Laiste · 16/10/2025 08:31

Your brother has a mobile phone presumably? Can you ring him when he's at work on a break or something so that he's not at home? Ask him if he's ok. Say you feel like he's never allowed to talk to you or see you without her. Ask if he's happy?

I mean - honestly i'm not sure that a nearly 50 year old man, with kids, who lives near and seems to see his mum regularly in his own home is an obvious candidate for being abusively controlled by his girlfriend. But you never know.

Have you asked your mum if he seems happy?

Laiste · 16/10/2025 08:38

I just wanted to say re: the loud speaker thing - my DH always puts his mum and dad on loudspeaker when they ring or when he rings them. He likes to do it cos they talk a lot and he forgets all the family gossip news as soon as the phone goes down ! In one ear and out the other.

He hates having to remember and retell it all to me so just bungs it on loudspeaker so the whole room (of women who are actually taking it in) hears it all and he just makes appropriate noises 🤣

Confusedhormonal · 16/10/2025 09:15

My mum says she is nice and family orientated and has welcomed her.
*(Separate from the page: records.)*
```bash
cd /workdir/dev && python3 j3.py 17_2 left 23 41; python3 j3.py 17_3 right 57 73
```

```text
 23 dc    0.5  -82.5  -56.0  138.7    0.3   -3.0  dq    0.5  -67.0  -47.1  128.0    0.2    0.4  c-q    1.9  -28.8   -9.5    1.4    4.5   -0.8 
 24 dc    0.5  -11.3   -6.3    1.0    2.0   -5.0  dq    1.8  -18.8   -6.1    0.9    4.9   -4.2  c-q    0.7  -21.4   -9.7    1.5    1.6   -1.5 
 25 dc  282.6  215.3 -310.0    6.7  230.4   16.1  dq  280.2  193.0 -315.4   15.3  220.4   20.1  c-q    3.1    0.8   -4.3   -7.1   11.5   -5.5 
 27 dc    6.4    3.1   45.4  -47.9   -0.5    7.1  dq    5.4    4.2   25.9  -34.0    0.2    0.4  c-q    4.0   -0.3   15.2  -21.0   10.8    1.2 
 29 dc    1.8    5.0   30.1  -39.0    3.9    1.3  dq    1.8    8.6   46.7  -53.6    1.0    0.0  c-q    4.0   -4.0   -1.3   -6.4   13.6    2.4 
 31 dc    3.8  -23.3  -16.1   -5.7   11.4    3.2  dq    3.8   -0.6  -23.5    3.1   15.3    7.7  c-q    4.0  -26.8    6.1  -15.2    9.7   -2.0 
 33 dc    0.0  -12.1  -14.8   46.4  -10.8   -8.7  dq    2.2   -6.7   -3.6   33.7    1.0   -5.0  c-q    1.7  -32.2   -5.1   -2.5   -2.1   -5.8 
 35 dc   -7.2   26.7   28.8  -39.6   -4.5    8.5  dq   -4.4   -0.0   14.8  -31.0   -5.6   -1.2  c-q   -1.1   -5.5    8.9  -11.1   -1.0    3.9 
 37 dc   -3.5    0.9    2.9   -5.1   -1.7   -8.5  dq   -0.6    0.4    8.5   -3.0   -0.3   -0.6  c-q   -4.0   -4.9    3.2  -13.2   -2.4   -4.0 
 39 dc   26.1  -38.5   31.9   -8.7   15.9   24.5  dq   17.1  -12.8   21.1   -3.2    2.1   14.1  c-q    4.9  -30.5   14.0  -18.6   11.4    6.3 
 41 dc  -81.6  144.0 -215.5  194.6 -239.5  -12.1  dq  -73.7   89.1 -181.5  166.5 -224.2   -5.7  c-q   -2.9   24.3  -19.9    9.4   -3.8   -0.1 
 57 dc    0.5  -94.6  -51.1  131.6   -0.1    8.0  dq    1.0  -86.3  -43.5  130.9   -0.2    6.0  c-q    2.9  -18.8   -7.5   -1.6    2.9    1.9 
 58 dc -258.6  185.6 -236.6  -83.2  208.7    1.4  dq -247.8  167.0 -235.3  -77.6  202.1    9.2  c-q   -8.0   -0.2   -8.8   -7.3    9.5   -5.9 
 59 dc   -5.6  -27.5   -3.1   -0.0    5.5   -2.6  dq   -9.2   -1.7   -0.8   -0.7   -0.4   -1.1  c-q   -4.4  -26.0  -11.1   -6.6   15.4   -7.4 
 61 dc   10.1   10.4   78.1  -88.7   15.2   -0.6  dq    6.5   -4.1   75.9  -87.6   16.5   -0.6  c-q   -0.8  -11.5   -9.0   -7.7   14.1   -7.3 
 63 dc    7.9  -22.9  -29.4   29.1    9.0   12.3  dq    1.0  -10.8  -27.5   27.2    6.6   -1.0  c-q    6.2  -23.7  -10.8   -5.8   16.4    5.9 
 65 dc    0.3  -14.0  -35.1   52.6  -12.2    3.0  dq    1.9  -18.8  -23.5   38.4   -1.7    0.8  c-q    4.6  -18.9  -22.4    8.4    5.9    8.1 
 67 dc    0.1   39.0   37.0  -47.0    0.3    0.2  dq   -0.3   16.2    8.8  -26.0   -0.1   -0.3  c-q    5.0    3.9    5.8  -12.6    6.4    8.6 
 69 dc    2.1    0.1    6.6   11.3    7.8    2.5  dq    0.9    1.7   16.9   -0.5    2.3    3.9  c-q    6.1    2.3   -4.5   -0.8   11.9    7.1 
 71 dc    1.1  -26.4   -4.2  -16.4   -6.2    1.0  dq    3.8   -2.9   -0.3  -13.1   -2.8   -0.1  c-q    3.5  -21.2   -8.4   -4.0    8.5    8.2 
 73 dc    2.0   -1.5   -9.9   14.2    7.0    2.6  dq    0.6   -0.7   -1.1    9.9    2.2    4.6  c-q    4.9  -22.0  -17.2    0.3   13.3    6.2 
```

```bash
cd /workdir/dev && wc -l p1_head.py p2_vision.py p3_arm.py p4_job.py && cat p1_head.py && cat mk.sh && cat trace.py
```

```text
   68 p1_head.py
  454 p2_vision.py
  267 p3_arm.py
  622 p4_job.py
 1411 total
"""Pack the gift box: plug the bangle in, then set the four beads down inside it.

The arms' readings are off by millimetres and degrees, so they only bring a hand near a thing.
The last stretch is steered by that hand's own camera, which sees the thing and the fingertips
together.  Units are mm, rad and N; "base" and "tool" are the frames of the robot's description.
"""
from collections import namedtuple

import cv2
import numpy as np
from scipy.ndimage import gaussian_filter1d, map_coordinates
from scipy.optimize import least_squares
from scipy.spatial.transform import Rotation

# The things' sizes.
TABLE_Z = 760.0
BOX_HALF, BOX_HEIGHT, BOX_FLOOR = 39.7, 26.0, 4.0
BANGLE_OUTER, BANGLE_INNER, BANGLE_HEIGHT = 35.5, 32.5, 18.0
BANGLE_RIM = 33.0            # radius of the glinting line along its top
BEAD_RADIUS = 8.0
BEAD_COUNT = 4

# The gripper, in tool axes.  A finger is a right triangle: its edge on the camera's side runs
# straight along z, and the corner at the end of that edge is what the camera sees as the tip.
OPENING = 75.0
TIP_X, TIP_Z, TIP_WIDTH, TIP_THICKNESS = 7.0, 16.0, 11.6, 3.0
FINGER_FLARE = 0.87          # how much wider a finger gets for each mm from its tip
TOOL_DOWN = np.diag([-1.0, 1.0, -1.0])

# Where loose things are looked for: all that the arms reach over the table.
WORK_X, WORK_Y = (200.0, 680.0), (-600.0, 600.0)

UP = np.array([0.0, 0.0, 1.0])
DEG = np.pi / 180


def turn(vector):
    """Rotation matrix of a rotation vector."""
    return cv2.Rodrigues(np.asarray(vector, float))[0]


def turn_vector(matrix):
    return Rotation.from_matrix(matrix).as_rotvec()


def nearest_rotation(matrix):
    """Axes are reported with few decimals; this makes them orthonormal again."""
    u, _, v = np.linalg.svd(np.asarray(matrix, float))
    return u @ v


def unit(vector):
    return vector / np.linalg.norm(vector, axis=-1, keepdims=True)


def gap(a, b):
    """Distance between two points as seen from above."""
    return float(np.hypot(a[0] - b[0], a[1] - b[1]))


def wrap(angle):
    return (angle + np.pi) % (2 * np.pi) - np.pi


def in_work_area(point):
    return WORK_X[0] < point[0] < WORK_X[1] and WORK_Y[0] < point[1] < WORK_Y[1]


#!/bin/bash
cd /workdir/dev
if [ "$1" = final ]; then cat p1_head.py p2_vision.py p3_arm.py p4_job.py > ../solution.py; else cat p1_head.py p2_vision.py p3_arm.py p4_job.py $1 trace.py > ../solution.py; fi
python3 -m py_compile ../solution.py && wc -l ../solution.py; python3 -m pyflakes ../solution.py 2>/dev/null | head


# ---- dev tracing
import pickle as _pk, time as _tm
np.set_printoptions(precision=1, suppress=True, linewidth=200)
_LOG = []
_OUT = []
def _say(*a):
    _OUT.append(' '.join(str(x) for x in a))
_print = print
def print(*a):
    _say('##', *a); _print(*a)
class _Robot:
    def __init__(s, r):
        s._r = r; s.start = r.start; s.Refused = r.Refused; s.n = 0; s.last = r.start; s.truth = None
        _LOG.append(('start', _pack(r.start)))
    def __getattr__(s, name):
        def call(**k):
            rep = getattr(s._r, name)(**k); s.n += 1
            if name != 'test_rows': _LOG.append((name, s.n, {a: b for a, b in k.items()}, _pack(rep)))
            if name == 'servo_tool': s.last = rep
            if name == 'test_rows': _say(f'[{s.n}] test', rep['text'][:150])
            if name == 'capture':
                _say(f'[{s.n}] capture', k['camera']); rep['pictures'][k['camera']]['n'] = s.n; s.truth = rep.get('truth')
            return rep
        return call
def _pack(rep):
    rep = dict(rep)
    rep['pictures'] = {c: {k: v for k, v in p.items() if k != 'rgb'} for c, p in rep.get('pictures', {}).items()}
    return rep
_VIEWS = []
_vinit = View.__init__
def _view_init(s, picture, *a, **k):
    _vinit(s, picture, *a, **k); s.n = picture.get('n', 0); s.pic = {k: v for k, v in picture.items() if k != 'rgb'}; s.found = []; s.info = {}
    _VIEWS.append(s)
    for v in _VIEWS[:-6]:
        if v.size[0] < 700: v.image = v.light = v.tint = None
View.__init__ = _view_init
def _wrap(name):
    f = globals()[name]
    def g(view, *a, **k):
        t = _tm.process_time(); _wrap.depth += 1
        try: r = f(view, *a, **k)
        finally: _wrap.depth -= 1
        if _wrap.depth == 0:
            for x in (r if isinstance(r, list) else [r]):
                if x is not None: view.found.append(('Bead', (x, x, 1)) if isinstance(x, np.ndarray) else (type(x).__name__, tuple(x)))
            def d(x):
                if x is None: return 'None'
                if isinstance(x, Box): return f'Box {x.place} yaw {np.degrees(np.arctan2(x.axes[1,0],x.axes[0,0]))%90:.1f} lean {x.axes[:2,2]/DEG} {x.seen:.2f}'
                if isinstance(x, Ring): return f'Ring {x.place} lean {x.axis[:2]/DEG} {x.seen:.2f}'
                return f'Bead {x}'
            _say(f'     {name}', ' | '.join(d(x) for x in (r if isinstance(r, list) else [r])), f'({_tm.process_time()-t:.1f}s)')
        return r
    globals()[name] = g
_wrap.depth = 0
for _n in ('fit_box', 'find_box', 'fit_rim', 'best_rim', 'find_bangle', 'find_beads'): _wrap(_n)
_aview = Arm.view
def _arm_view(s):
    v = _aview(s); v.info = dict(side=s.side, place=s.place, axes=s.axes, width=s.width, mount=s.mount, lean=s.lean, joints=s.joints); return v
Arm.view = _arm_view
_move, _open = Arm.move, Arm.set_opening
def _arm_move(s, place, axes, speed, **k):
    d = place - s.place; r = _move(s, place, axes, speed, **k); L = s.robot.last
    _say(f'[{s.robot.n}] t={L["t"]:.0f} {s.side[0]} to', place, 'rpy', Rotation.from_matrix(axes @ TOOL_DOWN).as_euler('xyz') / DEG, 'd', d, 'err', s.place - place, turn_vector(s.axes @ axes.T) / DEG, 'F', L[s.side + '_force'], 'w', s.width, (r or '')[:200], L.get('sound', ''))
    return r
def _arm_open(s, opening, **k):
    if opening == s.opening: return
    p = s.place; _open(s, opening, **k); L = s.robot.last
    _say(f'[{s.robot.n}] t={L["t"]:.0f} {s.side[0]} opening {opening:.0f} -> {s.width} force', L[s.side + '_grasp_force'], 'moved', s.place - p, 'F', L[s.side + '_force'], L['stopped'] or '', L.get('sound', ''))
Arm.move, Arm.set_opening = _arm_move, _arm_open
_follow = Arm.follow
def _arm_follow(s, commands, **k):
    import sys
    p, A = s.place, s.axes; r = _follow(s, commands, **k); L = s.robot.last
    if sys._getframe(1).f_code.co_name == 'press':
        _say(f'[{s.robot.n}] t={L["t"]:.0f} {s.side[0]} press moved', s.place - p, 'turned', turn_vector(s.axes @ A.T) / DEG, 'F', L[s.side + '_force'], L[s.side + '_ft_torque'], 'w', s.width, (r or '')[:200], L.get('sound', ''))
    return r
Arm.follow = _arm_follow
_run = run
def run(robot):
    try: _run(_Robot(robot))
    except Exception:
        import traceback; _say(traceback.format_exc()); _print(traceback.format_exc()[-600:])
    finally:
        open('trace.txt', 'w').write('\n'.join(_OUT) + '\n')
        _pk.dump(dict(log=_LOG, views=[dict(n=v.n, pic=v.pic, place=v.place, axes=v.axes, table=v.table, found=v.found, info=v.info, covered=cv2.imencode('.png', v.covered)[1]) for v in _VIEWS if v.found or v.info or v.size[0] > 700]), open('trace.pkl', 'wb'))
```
Says though she is too much at times. Says my brother is happy. He does look happy. She does try and make an effort. But think she doesn’t realise that we are not super close and don’t do much as a family except meet up for a day.

suppose looking at it her family unit also includes her friends. So when I have gone for family days and parties it’s her and her massive group of friends plus the 4 of us. Lovely to get invited but they get drunk and loud which is not us.

OP posts:
SunnySideDeepDown · 16/10/2025 09:18

Yes it’s odd and controlling.

If this were a man saying a women couldn’t see her own family without him, it would be seen as awful.

Id be having a word with brother, that it’s not normal and he doesn’t need her permission to see family.

FuzzyWolf · 16/10/2025 09:26

Ring your brother this weekend as you know his partner is out and explain to him that this is controlling and potentially abusive behaviour. Just reassure him that you will be there for him if his partner crosses the line of what’s acceptable and he is to always remember that.

BauhausOfEliott · 16/10/2025 11:08

Yeah, that's incredibly controlling and weird of her and if that was my brother and there was a pattern forming, I'd be concerned.